Dario Dario 11/01/2011 a las 05:36
Hola, Darío:

                                          Tuve un muy buen comienzo de año: brindando con unos amigos de oro en Villa General Belgrano, província de Córdoba. Yo paraba en Santa Rosa de Calamuchita, a apenas 8 kms de allí, pero como mis amigos viven en la Villa, fui allí con mis padres, mi hermano, su mujer, sus hijos y mi abuela, a recibir el 2011    en medio de la naturaleza. Fue hermoso...Y los fuegos artificiales no tuvieron nada que envidiarle a los de acá.

                                              Por casualidad ¿A las bananitas de chocolate no las viste en una dulcería de la calle Corrientes? Por allí las sabían vender. Si es la que yo digo, tiene de todo. Vale la pena darse una vueltita por allí si todavía tenemos a un nene o nena dentro del corazón. Las golosinas que venden, son para quedarse con la boca abierta...¡O mejor dicho, cerrada, porque dan ganas de comerse todo!

                                               Un beso
                                                Vane.
Hola gente linda...!!!! no pienso perderme si se juntan otra vez los de mi generacion de Jacinta.....hay que juntarse yo era televidente en la epoca de M Medrano...ahora soy actor, pero me trae muchos recuerdos de la infancia, del cole, de todo....y sería para mi un enorme placer poder compartir un rato con toda esta linda gente....cdo decidan juntarse...alumnos y gente del blog....por favor avisen!!! estos recuerdos abren mucho el cuore....besos a todos
Gabriel
Gabriel Gabriel 31/01/2011 a las 03:28
Hola, Gabriel:

                                        ¿Sos actor? ¿Dónde actuás? Ya tenemos a algunos del gremio por acá...¡Bienvenido!.

                                         Si logramos hacer juntar a "los chicos de la barra", te aviso. ¡Se van a prender unos cuantos! Sobre todo si hay pizza y cerveza, lo que por aquí resulta del gusto de unos cuantos (una servidora incluída).

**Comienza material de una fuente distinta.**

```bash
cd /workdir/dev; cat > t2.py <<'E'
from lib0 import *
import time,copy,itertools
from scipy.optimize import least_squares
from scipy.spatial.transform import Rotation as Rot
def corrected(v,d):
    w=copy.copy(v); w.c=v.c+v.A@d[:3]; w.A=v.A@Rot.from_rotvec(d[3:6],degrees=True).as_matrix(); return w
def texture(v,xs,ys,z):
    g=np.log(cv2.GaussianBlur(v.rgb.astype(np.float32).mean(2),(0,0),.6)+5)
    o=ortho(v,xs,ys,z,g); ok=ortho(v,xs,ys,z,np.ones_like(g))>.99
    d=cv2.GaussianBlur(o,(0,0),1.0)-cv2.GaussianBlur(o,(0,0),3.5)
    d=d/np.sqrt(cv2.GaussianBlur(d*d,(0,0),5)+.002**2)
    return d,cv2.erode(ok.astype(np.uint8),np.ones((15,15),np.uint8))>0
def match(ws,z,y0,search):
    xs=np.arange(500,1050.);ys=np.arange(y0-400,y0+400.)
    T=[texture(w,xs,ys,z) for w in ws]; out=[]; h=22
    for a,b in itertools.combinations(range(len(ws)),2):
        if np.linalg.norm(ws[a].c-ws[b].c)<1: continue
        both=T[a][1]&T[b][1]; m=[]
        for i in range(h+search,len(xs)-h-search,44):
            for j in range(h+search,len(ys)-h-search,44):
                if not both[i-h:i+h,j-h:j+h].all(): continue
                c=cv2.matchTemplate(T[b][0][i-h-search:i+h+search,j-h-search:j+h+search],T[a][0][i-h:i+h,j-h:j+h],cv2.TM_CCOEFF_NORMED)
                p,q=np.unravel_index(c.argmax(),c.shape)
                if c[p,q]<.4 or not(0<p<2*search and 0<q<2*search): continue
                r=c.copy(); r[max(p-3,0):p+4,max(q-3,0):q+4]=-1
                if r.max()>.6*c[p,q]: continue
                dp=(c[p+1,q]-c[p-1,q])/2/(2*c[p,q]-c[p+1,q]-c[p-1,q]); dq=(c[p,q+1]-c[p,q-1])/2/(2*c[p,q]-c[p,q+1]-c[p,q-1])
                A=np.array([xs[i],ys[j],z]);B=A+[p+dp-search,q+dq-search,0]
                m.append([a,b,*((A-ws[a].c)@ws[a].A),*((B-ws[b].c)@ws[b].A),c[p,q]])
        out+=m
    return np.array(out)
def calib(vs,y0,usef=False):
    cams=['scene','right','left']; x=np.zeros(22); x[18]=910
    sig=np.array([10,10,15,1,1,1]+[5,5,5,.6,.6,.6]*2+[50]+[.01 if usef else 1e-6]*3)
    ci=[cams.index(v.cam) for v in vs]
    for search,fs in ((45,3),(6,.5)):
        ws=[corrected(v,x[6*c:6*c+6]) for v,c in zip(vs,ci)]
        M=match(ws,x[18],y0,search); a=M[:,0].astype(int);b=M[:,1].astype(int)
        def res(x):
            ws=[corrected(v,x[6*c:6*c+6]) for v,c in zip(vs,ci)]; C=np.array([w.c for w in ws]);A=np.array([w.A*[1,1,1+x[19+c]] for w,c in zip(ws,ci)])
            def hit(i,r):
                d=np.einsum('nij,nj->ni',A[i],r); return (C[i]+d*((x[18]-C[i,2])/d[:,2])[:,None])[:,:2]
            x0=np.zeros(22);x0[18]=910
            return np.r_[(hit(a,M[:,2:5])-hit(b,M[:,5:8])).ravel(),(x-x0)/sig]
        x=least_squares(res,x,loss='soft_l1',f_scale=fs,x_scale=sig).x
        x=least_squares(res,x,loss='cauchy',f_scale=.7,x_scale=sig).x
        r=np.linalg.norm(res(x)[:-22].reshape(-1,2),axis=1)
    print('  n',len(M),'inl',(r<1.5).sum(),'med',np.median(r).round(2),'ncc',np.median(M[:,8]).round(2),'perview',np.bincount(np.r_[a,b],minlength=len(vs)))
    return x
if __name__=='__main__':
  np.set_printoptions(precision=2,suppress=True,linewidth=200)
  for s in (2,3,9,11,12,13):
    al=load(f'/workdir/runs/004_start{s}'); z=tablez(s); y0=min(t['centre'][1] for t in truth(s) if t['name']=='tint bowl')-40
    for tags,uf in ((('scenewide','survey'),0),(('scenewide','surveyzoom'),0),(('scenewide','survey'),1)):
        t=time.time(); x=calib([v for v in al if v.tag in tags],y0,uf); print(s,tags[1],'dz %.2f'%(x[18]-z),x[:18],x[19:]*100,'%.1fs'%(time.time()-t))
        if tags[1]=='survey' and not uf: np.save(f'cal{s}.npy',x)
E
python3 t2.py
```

                                          Un besote.
                                          Vane.
Hola a todos, como se llamaba una galletita de Terrabusi, que era cuadradita, arriba de chocolate, abajo de vainillla y en el medio tenia un relleno rosadito..? Gracias por su atencion
alberto alberto 06/02/2011 a las 20:03
Hola, Alberto:

                                                ¿Vos sabés que estoy viendo esa galletita como si la tuviera enfrente? Lo que no recuerdo es el nombre, pero seguramente ya vendrá a mi memoria y algún otro blogero lo recordará. ¡Si fue hace poquito nomás!

                                                     Un beso
                                                      Vane
Gracias por la nostalgia. Me acuerdo de las pastillas Volpi, aristócratas de la golosina, cuadradas, envueltas en un sobrio papel sin brillos ni colores fuertes. Yo prefería las de anís, que me acompañaban en las largas tardes de lectura en la Biblioteca Nacional de la calle México.

Ya no se consiguen los mantecados de 1950 que vendían en las panaderías. Eran muy diferentes de los que ahora tienen el mismo nombre. Mi madre española me enseñó a hacerlos. Se tuesta en una sartén harina de trigo hasta que pierda un poco su blanco intenso y vire al amarillo pálido. Se agrega azúcar impalpable y grasa de cerdo en una cantidad insignificante, apenas la necesaria para que al apretar el polvo con la mano, quede armado. Se envuelven en papel manteca. Son deliciosos y energéticos.